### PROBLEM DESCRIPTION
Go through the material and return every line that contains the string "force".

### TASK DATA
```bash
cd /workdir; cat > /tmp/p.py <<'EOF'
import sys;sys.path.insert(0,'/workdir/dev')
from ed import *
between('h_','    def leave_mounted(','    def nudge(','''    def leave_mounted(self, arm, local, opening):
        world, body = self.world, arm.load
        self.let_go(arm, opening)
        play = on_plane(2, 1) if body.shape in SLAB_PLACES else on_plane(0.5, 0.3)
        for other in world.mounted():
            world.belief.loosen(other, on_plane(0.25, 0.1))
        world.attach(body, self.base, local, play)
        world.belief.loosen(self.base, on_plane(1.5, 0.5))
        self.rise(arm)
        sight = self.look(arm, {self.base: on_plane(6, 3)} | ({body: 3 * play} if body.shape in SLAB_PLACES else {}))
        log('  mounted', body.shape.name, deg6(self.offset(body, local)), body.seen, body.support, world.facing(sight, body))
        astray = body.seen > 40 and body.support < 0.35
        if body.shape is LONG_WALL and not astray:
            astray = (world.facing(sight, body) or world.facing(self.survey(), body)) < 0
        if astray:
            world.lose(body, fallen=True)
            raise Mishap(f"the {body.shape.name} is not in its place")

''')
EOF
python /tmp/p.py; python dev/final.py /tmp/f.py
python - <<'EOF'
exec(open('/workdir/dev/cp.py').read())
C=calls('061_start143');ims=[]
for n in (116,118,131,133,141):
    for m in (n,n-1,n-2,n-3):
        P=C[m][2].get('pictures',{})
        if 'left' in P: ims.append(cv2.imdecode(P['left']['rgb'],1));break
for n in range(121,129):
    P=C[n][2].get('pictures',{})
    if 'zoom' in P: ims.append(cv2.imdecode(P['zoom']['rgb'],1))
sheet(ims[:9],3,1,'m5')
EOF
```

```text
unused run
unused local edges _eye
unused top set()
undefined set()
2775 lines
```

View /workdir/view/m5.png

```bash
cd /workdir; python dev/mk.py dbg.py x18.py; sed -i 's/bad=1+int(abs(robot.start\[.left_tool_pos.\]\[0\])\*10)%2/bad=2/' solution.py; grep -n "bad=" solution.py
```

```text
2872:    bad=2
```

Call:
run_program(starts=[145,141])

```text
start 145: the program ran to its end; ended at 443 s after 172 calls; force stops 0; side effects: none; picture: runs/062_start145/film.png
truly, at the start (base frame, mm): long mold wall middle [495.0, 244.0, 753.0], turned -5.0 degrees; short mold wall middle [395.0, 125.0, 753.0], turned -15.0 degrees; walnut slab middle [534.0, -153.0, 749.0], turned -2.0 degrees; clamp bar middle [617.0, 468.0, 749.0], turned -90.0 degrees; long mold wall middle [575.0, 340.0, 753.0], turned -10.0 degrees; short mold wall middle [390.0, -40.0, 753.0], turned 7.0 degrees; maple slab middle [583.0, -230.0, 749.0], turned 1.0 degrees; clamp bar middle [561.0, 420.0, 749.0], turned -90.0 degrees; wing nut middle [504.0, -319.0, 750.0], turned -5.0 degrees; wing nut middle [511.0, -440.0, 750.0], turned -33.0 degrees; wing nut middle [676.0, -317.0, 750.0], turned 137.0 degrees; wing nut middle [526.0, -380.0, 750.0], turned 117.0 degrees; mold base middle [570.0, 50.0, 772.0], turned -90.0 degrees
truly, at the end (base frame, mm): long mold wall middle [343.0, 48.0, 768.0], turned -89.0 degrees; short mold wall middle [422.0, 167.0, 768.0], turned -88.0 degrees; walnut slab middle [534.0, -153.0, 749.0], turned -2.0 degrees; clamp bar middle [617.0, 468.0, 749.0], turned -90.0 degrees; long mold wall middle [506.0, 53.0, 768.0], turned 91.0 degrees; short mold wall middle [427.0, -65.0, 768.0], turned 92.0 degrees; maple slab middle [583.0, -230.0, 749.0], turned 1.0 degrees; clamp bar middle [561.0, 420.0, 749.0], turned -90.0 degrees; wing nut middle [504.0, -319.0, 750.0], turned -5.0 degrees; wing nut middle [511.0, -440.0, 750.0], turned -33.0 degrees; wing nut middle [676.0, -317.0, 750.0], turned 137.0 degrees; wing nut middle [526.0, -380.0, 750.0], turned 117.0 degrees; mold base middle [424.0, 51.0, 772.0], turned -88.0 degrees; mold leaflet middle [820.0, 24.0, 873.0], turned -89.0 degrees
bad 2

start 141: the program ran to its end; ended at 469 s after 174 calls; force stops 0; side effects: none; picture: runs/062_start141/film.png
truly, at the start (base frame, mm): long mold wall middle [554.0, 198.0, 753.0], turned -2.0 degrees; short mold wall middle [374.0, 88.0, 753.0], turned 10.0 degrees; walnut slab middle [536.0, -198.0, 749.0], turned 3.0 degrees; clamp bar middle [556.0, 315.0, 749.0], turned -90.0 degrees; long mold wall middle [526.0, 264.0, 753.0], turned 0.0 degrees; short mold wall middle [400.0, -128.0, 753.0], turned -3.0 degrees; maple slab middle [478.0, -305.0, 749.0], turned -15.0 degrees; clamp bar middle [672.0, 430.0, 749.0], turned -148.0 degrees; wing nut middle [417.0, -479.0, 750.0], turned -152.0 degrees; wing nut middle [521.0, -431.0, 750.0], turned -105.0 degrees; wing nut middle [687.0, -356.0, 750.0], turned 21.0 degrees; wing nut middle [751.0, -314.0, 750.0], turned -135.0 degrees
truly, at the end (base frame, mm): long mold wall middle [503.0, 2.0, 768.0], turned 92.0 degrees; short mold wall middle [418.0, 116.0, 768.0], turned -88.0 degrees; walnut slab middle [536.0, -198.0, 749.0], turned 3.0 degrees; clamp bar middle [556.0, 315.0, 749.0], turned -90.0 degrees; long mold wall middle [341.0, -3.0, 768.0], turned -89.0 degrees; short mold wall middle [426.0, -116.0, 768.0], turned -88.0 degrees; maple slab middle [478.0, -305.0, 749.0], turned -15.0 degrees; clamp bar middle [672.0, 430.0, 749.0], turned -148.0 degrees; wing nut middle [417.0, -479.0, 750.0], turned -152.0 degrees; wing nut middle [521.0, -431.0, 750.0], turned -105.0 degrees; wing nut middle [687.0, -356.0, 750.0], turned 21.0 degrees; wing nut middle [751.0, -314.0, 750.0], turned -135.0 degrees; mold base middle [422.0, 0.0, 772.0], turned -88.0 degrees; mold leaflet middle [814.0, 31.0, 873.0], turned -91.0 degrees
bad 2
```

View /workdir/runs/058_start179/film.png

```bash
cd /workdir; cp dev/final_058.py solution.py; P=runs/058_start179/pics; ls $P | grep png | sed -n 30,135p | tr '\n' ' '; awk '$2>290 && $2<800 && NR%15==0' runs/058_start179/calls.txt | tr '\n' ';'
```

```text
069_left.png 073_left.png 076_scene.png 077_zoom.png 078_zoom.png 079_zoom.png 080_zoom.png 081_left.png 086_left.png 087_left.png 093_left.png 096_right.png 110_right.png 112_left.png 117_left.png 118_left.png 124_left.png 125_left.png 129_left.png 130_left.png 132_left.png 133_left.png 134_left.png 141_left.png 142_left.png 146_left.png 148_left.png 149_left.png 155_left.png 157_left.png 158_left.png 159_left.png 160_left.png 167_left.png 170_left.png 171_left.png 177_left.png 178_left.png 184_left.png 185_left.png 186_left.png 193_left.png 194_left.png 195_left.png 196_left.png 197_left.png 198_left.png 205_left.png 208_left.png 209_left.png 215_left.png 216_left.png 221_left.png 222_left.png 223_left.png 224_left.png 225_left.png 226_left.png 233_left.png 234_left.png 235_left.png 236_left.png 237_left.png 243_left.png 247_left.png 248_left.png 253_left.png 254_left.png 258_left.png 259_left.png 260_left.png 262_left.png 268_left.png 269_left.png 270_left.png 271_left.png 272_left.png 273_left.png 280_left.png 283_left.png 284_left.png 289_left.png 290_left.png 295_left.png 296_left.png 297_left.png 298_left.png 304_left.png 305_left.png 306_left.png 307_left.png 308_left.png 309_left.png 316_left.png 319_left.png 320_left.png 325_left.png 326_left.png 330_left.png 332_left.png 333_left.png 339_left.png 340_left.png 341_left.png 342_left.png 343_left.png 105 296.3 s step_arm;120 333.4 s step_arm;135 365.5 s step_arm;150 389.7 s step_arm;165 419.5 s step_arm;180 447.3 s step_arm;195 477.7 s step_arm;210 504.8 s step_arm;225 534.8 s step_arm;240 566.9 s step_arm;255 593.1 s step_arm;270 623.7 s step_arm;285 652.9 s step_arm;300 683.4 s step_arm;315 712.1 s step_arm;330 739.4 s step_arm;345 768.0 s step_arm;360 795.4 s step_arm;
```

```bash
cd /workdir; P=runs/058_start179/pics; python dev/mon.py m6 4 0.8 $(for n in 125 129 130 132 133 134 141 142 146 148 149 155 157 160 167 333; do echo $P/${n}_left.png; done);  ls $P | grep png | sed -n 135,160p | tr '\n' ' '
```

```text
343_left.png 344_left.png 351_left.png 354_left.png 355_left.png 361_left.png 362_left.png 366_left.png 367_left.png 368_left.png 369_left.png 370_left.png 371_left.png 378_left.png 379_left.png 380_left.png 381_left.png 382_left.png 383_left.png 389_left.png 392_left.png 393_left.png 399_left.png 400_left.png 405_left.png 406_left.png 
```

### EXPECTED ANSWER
start 145: the program ran to its end; ended at 443 s after 172 calls; force stops 0; side effects: none; picture: runs/062_start145/film.png
start 141: the program ran to its end; ended at 469 s after 174 calls; force stops 0; side effects: none; picture: runs/062_start141/film.png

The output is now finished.